The biggest fall in living standards since records began. The largest hike in interest rates for a quarter of a century. Inflation expected to hit double digits. The bad economic news just keeps on coming – this is the Tory cost-of-living crisis.
This crisis will impact everyone in our city, but some more than others. The cost of fundamental essentials, housing, food and energy continue to rise while for many households, incomes are either static or falling in real terms. As usual this will hit hardest on people on low and fixed incomes. Food isn’t a luxury. Heating your home is essential for health and wellbeing. And putting a roof over your family’s heads is not an optional extra. Those who are well-off may ride out the forthcoming storm, but yet again the poorest will struggle to survive.
Yet we’ve seen the two contenders in the Tory leadership election completely fail to address the cost-of-living crisis that their own party created.
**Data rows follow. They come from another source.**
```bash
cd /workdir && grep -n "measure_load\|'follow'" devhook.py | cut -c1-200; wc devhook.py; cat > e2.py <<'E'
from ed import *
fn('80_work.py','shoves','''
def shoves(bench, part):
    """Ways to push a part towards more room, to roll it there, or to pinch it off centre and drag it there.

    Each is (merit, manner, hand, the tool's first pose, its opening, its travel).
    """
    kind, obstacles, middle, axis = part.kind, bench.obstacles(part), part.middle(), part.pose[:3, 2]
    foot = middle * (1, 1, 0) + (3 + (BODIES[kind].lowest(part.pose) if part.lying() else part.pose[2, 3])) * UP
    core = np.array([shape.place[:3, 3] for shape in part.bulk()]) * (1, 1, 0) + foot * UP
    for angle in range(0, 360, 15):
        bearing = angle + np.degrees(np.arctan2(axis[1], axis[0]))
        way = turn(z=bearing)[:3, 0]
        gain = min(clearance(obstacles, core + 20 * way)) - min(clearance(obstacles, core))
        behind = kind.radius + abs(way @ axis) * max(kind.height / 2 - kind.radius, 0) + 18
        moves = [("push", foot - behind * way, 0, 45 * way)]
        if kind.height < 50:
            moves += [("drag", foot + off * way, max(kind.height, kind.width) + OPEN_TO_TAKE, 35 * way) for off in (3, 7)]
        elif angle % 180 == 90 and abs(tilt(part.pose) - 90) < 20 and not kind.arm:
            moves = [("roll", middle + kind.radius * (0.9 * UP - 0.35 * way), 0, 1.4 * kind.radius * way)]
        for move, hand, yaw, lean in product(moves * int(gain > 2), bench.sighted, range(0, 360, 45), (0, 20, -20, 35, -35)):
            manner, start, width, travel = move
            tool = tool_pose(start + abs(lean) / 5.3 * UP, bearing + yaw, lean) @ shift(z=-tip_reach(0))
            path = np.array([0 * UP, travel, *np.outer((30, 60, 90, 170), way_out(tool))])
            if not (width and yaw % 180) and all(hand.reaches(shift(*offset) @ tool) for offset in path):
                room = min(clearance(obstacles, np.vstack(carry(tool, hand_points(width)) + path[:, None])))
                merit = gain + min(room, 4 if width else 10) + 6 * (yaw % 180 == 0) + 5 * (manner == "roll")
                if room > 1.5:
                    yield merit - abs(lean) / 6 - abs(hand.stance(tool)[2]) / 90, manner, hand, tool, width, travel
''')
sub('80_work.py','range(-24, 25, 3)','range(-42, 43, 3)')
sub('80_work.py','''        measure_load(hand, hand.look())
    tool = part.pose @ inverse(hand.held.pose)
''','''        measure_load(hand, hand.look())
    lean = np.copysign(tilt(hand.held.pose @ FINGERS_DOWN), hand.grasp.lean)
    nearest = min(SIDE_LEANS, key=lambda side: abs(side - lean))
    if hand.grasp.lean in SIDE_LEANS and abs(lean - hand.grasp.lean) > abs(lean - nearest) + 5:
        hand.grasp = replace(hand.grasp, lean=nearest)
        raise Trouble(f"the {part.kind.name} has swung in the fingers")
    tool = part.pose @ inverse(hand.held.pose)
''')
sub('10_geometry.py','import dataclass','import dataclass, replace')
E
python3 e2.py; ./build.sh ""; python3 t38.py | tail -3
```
Instead they pander to their party’s right wing with ever more desperate statements on tax cuts or immigration. They will never have to deal with the panic and pain of poverty and their goal is to ensure that they will never have to. Poverty is for other people. Not Conservatives.
Recent research has shown that the cost-of-living crisis has been made worse by deliberate policies pursued by the Tory Government. Energy bills are an estimated £2.5bn higher than they should have been over the last decade because the Tories slashed investment in the energy efficiency of our homes. In contrast, Green cooperation in the Scottish Government has resulted in the biggest boost to energy efficiency ever seen in Scotland. With soaring energy prices, the need to insulate our draughty homes in order to reduce heating demand has never been more urgent.
Greens are taking further action at Holyrood to address the Tory cost-of-living crisis. We have delivered free bus travel for young people, have doubled the Scottish Child Payment, and increased support for councils to mitigate the impact of the cruel Tory benefit cap. But we must see action at a council level too: wherever the council has powers to address the Tory cost-of-living crisis, we should do so.
That’s why I have been pushing at Housing Committee to ensure that the £80 million in unclaimed benefits does not remain unclaimed. These are benefits Edinburgh residents are entitled to, but which they simply haven’t collected. Improving uptake of benefits would increase household incomes and would help tackle the crisis. Greens have also been pushing for more action from the council on energy efficiency, crisis grants and writing off school meal debt, to name just three.
Meanwhile the Tories have failed to take action in response to the fossil fuel industry’s record profits; have cut universal credit and have introduced the cruel benefit cap. This is a crisis of the Tories’ making.
And yet these are precisely the same Tories that the Labour administration at Edinburgh Council has relied on for support in putting them into power. How can this Labour administration seriously claim to be tackling poverty and the Tory cost-of-living crisis, when they rely on the very party which created that poverty for their votes in council? Strange bedfellows indeed.
Susan Rae is the Scottish Green Party councillor for Leith Walk and Edinburgh Greens’ spokesperson on Housing.